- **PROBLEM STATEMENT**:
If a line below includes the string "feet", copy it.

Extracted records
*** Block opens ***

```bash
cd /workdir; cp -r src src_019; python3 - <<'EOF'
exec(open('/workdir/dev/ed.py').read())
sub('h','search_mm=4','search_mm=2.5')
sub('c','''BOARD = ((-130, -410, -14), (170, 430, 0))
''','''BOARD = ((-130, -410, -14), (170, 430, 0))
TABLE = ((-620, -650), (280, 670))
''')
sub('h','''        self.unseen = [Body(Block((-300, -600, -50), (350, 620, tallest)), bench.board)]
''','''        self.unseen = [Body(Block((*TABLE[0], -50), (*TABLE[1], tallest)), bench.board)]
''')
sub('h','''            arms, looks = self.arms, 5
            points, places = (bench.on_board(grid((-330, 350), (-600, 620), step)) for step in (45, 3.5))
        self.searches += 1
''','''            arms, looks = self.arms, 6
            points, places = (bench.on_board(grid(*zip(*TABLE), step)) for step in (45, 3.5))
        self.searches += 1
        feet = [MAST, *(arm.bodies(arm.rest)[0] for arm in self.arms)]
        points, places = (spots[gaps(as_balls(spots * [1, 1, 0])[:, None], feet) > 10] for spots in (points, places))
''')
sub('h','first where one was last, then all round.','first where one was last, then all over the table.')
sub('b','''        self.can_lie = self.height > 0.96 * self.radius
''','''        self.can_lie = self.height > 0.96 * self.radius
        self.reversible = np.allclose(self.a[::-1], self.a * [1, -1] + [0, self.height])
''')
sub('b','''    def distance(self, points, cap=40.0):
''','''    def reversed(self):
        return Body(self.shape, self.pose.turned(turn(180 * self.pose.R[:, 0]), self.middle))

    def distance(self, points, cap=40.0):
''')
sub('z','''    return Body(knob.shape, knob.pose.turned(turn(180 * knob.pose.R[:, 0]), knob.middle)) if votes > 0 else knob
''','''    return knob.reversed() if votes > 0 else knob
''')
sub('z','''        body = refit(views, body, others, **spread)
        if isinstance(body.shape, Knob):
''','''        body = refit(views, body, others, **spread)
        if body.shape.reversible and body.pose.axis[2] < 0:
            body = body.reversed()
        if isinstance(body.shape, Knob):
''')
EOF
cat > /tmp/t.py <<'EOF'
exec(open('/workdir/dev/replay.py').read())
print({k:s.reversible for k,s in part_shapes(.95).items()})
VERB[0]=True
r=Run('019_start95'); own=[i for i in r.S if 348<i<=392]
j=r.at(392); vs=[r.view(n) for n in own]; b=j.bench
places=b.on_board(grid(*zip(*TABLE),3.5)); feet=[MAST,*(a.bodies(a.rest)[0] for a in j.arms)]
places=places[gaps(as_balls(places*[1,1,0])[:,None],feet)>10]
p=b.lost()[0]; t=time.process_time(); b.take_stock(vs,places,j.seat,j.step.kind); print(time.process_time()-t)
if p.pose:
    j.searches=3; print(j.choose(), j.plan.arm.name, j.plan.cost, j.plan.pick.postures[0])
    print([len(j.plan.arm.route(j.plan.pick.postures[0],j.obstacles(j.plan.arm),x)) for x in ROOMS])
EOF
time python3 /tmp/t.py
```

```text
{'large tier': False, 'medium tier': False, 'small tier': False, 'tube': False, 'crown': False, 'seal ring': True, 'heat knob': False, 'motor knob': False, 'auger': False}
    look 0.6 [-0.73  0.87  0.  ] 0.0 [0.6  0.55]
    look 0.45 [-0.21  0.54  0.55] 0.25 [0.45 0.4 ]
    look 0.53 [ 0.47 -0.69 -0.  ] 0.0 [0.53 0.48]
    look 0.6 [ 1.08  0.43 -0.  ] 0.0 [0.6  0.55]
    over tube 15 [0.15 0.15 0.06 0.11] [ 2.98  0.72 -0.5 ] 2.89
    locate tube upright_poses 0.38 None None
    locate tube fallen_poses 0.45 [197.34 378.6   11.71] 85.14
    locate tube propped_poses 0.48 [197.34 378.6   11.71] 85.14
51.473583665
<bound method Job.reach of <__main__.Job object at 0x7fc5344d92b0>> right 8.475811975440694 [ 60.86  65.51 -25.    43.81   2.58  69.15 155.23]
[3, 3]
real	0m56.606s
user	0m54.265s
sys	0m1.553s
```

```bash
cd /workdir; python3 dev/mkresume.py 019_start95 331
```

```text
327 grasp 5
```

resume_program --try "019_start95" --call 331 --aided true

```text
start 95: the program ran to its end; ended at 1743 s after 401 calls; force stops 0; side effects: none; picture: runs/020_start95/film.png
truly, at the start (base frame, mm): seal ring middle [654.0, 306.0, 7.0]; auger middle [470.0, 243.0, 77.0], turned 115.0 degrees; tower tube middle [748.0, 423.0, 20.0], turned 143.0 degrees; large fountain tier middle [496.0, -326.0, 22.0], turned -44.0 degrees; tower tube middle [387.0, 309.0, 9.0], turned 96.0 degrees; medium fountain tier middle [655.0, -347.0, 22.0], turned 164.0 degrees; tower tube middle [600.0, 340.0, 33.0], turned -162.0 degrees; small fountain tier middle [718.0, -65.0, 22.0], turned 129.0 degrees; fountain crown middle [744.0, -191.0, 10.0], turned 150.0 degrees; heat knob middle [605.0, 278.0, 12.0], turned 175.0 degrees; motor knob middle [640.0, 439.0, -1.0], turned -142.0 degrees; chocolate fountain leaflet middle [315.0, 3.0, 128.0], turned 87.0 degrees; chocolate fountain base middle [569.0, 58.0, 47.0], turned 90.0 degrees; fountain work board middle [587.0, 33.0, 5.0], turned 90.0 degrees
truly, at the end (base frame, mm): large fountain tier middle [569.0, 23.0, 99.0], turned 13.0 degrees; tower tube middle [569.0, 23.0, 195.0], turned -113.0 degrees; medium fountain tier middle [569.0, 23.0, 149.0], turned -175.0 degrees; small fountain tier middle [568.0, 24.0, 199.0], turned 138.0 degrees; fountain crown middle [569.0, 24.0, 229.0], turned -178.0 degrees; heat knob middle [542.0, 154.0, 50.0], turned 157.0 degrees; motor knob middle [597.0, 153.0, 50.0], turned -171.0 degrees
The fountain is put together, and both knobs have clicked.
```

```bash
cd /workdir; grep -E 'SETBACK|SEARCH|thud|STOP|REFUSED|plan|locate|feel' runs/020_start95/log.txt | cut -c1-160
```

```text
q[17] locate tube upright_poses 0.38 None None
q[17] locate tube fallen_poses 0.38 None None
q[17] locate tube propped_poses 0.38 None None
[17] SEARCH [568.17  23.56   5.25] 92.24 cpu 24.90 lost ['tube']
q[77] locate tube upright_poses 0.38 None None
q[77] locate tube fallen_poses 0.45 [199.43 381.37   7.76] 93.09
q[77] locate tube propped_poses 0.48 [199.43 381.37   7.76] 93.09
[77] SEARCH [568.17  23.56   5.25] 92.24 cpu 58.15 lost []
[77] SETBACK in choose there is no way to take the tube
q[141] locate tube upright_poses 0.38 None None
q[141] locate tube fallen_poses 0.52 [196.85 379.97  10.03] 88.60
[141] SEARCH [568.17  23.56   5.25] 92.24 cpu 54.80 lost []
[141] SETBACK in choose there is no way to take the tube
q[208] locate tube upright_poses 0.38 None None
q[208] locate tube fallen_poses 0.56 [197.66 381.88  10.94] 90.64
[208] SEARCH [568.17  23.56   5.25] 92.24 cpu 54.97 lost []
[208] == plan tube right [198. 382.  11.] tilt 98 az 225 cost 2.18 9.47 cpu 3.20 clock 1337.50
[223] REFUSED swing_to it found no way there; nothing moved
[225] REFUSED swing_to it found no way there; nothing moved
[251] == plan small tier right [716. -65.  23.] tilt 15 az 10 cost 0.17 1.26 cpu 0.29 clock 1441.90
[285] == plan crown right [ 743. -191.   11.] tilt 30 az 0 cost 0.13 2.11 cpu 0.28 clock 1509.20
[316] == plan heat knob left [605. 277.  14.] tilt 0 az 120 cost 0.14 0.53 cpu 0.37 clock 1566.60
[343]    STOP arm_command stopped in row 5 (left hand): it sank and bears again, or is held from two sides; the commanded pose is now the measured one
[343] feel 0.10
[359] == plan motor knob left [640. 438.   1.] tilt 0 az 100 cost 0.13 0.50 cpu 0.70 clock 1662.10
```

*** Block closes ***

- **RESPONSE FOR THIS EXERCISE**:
        feet = [MAST, *(arm.bodies(arm.rest)[0] for arm in self.arms)]
        points, places = (spots[gaps(as_balls(spots * [1, 1, 0])[:, None], feet) > 10] for spots in (points, places))
places=b.on_board(grid(*zip(*TABLE),3.5)); feet=[MAST,*(a.bodies(a.rest)[0] for a in j.arms)]
places=places[gaps(as_balls(places*[1,1,0])[:,None],feet)>10]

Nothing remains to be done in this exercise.